Analysts: New Inversion Rules Won't Scuttle Mylan Inc., Medtronic Limited Deals

Published: Sep 23, 2014

Analysts: New Inversion Rules Won't Scuttle Mylan Inc., Medtronic, Inc. Deals

September 23, 2014

By Riley McDermid, Breaking News Sr. Editor

Major deals in the works for biotech giants Mylan Inc. and Medtronic, Inc. are unlikely to be torpedoed by new guidelines being proposed for corporate inversions abroad, several analysts said Tuesday.
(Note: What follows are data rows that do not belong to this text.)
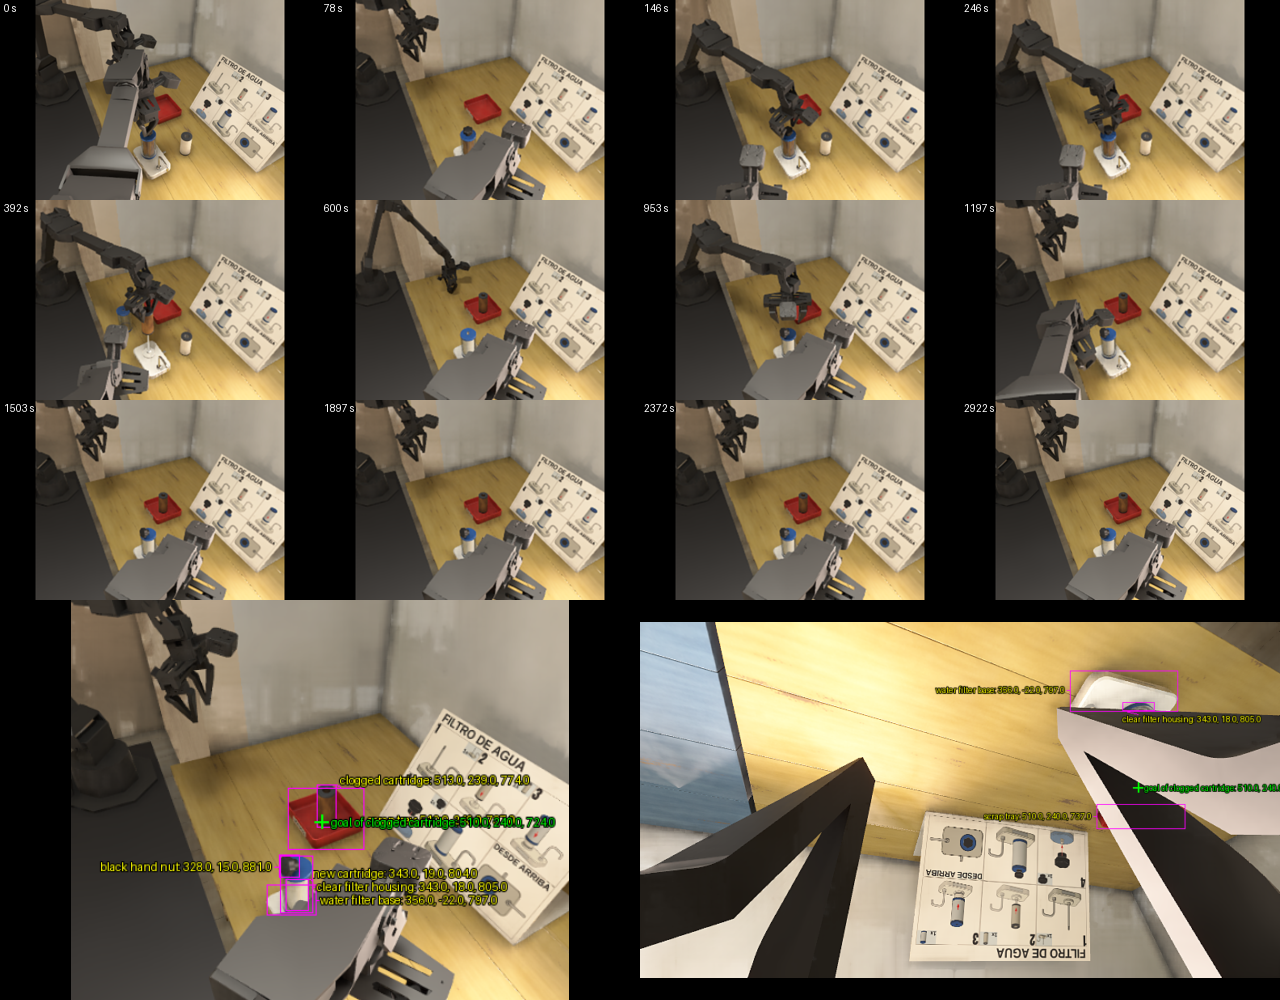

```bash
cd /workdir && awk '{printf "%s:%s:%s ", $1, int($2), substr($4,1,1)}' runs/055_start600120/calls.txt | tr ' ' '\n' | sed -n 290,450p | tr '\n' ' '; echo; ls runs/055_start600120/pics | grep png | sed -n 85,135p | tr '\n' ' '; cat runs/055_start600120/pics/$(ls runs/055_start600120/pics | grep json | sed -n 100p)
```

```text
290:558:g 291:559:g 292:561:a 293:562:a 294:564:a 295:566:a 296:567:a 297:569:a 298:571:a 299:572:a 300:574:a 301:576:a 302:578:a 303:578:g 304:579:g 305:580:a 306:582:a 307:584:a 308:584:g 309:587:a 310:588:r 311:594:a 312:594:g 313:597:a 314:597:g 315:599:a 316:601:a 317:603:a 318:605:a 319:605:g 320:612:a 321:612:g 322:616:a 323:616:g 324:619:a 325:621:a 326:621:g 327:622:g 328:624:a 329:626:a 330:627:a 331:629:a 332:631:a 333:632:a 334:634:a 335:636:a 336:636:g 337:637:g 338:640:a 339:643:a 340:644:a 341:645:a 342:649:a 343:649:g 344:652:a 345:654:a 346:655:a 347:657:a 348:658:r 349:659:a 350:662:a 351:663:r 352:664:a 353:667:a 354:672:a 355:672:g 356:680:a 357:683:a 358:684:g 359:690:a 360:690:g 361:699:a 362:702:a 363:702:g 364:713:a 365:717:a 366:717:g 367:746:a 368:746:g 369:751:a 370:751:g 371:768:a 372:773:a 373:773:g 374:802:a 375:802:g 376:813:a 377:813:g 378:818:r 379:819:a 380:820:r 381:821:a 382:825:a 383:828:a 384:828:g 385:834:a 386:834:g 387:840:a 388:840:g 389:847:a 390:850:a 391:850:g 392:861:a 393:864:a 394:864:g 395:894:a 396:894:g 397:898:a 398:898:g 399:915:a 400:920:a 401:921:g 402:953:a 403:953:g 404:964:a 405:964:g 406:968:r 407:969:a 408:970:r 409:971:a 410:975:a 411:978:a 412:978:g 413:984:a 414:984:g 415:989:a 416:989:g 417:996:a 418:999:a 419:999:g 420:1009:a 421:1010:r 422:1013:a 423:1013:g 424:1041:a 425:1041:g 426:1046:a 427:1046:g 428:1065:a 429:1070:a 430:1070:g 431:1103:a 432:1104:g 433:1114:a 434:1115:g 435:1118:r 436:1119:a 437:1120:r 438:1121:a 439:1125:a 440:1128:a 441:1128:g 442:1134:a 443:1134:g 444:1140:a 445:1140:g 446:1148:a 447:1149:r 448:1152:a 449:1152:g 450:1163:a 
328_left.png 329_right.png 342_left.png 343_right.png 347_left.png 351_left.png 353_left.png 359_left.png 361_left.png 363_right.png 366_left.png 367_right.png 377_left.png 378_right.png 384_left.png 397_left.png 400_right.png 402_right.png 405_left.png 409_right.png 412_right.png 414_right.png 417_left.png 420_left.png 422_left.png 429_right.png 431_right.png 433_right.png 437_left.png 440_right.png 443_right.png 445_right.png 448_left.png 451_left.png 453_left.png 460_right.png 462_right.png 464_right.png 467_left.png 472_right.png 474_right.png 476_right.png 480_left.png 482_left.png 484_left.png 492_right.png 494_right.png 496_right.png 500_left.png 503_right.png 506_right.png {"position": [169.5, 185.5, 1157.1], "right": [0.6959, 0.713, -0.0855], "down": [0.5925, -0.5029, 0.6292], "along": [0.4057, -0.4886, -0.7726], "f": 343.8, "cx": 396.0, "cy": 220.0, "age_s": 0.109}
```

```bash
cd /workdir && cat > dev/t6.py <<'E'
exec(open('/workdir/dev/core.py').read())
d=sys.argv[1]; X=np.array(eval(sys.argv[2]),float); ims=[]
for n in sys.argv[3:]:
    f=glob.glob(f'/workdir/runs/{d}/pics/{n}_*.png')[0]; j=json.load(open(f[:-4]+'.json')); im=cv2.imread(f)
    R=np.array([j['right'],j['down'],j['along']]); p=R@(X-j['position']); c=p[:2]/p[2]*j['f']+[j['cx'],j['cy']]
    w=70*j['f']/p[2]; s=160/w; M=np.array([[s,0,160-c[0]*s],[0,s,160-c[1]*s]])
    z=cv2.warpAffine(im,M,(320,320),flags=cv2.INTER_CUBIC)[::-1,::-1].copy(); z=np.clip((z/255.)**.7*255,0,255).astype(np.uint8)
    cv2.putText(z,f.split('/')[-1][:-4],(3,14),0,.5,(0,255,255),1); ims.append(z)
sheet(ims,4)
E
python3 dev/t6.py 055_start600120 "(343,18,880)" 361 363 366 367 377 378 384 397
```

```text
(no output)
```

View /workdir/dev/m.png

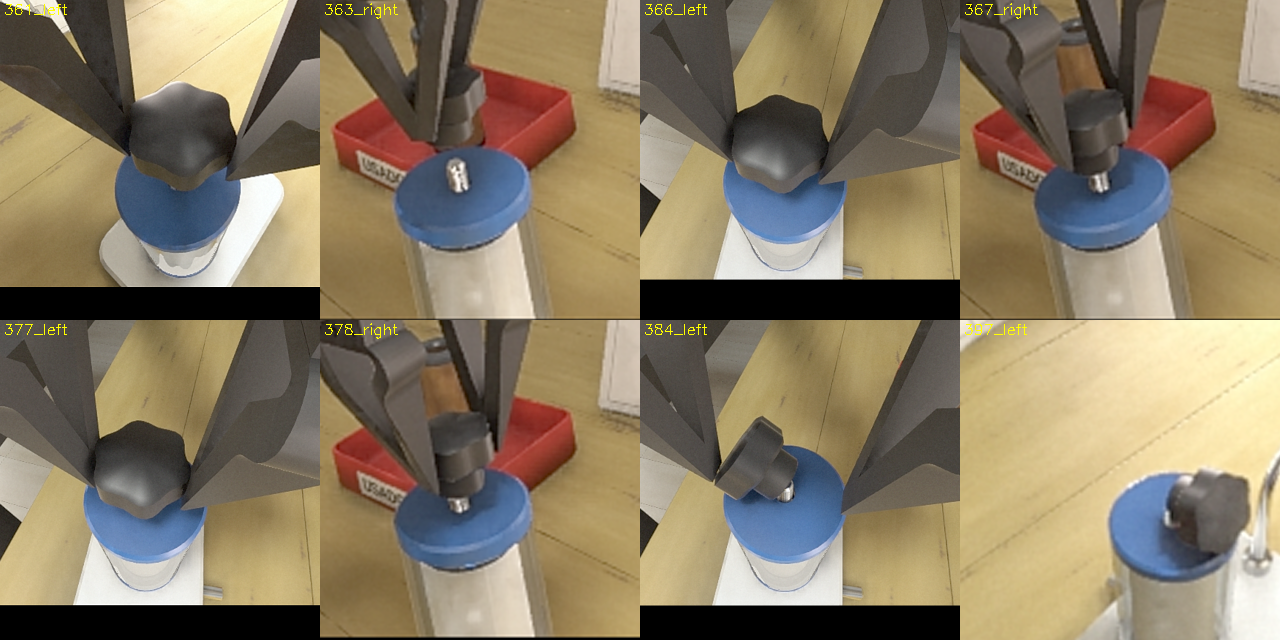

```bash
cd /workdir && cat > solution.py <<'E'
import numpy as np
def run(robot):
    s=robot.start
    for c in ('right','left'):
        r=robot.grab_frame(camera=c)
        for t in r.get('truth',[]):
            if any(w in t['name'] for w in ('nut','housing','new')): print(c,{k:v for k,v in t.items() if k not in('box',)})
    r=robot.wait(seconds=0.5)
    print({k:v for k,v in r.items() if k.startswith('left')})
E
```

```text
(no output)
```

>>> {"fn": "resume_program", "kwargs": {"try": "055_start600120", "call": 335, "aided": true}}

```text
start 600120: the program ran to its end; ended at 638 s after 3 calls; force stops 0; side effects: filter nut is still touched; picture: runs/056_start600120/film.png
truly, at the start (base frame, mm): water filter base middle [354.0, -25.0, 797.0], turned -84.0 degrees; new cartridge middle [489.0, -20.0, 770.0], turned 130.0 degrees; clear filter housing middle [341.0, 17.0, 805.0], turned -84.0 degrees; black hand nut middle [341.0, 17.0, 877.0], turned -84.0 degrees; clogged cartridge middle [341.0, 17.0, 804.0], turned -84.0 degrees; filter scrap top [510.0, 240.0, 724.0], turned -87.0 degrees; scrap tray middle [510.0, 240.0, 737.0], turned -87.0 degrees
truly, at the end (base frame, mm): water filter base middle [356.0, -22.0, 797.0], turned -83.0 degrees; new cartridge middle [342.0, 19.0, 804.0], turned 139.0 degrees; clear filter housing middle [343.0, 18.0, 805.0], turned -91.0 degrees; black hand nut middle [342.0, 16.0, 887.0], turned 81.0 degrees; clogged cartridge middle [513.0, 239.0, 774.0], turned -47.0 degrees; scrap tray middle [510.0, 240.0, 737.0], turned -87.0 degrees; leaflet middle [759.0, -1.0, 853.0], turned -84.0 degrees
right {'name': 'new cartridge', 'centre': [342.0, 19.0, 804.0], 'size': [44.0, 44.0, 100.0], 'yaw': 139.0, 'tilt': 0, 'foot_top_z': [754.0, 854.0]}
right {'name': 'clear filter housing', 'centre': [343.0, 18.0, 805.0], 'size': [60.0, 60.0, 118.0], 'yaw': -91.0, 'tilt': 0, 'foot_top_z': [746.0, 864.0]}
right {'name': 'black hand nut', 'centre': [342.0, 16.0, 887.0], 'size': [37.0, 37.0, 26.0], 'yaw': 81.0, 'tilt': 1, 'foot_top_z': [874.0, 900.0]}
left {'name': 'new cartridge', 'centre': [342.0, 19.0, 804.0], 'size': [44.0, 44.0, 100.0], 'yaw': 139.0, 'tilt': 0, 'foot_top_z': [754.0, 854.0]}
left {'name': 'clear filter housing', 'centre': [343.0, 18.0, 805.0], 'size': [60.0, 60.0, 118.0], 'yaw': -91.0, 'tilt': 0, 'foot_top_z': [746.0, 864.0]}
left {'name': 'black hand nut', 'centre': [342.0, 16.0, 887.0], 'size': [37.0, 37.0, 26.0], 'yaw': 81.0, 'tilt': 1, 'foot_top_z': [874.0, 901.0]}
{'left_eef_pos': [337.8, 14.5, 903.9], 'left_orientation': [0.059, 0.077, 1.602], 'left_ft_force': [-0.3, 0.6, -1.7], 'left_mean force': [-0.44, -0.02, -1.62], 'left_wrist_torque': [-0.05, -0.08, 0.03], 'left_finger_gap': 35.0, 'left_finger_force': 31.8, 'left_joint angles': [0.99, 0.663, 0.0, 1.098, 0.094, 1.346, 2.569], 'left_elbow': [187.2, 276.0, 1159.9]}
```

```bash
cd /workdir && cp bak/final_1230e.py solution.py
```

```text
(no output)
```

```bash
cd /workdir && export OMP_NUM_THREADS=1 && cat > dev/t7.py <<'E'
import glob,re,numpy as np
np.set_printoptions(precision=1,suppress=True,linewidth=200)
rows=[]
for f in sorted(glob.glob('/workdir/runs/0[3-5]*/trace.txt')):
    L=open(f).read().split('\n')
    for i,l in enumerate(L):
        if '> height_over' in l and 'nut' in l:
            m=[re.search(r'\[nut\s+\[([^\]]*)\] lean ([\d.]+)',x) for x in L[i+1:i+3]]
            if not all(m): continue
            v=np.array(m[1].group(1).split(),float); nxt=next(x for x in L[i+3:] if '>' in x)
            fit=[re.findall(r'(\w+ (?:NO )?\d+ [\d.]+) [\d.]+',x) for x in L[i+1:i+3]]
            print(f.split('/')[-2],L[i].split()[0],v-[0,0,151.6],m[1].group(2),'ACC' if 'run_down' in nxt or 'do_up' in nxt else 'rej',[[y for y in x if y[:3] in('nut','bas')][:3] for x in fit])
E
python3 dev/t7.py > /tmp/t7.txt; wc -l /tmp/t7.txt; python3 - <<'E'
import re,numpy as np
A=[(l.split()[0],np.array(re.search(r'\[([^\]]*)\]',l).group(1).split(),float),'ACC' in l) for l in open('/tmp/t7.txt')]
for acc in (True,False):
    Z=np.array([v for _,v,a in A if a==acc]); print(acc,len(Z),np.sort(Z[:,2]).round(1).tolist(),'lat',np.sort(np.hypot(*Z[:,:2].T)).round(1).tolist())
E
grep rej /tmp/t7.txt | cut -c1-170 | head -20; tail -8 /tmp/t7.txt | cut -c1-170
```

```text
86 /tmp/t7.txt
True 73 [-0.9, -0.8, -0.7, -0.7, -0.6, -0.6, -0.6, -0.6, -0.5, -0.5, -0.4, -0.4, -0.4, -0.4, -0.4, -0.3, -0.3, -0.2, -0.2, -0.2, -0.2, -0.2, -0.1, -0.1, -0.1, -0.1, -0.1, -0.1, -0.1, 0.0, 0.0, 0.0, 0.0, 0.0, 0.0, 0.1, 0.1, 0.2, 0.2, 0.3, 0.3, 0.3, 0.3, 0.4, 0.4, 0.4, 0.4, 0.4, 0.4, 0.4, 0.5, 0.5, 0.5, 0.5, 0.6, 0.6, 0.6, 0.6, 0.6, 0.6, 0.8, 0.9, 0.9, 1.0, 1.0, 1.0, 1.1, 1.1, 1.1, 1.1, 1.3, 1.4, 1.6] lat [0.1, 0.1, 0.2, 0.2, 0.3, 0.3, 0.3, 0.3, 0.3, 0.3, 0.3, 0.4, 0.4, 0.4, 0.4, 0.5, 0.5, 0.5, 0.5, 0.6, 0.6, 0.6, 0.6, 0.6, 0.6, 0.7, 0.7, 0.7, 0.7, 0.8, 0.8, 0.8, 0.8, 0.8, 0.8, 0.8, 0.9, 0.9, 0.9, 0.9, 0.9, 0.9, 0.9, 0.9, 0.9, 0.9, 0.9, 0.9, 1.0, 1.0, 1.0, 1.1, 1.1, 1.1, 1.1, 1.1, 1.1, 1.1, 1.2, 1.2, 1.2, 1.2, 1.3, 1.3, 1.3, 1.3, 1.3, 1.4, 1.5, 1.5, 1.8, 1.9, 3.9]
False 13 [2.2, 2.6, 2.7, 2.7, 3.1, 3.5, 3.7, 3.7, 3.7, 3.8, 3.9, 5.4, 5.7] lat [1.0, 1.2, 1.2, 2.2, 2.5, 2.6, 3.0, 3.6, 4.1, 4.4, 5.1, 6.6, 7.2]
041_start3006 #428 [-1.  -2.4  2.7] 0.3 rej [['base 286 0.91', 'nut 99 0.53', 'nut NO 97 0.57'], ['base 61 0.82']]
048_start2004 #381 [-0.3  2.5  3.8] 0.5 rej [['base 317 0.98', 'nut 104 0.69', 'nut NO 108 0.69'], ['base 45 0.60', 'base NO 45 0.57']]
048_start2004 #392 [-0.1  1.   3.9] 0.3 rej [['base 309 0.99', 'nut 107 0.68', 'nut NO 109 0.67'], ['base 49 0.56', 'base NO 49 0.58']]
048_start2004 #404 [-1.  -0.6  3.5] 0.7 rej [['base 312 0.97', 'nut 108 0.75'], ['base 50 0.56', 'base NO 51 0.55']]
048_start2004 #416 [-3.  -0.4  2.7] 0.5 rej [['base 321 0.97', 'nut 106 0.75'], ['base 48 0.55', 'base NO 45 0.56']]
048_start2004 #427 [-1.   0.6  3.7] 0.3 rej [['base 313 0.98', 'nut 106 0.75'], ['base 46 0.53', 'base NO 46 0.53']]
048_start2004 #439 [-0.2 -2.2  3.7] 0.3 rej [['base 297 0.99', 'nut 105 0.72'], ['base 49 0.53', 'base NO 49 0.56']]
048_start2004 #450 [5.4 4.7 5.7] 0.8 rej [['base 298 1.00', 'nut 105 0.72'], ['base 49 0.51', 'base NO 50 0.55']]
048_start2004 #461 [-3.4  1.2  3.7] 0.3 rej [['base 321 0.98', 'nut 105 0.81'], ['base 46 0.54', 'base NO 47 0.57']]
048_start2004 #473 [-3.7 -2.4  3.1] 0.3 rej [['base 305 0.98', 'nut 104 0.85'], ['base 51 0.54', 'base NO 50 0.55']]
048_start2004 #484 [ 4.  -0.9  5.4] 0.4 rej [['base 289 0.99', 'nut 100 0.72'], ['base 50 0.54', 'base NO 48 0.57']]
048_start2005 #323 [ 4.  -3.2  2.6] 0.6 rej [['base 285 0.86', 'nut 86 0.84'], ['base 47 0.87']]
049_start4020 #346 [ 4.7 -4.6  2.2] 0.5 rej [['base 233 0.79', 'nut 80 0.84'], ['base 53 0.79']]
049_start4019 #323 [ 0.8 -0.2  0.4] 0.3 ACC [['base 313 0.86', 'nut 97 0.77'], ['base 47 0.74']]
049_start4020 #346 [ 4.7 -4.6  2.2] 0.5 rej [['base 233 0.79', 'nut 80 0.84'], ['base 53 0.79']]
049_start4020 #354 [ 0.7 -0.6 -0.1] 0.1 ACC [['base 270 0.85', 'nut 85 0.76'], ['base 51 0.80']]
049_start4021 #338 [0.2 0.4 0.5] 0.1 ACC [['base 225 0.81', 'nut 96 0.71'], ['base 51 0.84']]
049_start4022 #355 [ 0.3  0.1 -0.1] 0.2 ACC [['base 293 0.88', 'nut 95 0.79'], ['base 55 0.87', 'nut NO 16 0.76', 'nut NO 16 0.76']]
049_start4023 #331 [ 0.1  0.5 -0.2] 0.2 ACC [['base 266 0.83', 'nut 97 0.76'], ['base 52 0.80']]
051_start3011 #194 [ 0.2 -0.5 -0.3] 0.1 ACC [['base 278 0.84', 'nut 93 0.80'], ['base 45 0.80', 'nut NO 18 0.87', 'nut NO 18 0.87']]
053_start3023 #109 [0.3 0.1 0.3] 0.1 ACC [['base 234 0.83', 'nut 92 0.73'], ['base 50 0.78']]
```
Editor

Most analysts remained sanguine about the deals going through, though Deutsche Bank and Citigroup both highlighted how new rules could affect specific deals that have already been done.

“It is unclear whether the moves threaten completion of to be consummated deals, given that other benefits (cost savings, pipeline, expansion, strategic elements) may still be sufficient to justify such deals proceeding and that the extent to which the Treasury changes impact the financial benefits cannot be quantified externally,” Deutsche Bank said in a note on Tuesday.

Medtronic’s $43 billion acquisition of Ireland-based Covidien is unlikely to be scuttled, said Deutsche Bank analysts but it could limit the company’s access to its $13 billion of cash currently held outside the U.S.

Citigroup’s analysts also believed Medtronic could find a way to get around any new inversion rules if it needed to.

“We believe MDT has the means to overcome these proposed changes with only modest dilution and will still pursue the current deal structure,” Citigroup said in a note.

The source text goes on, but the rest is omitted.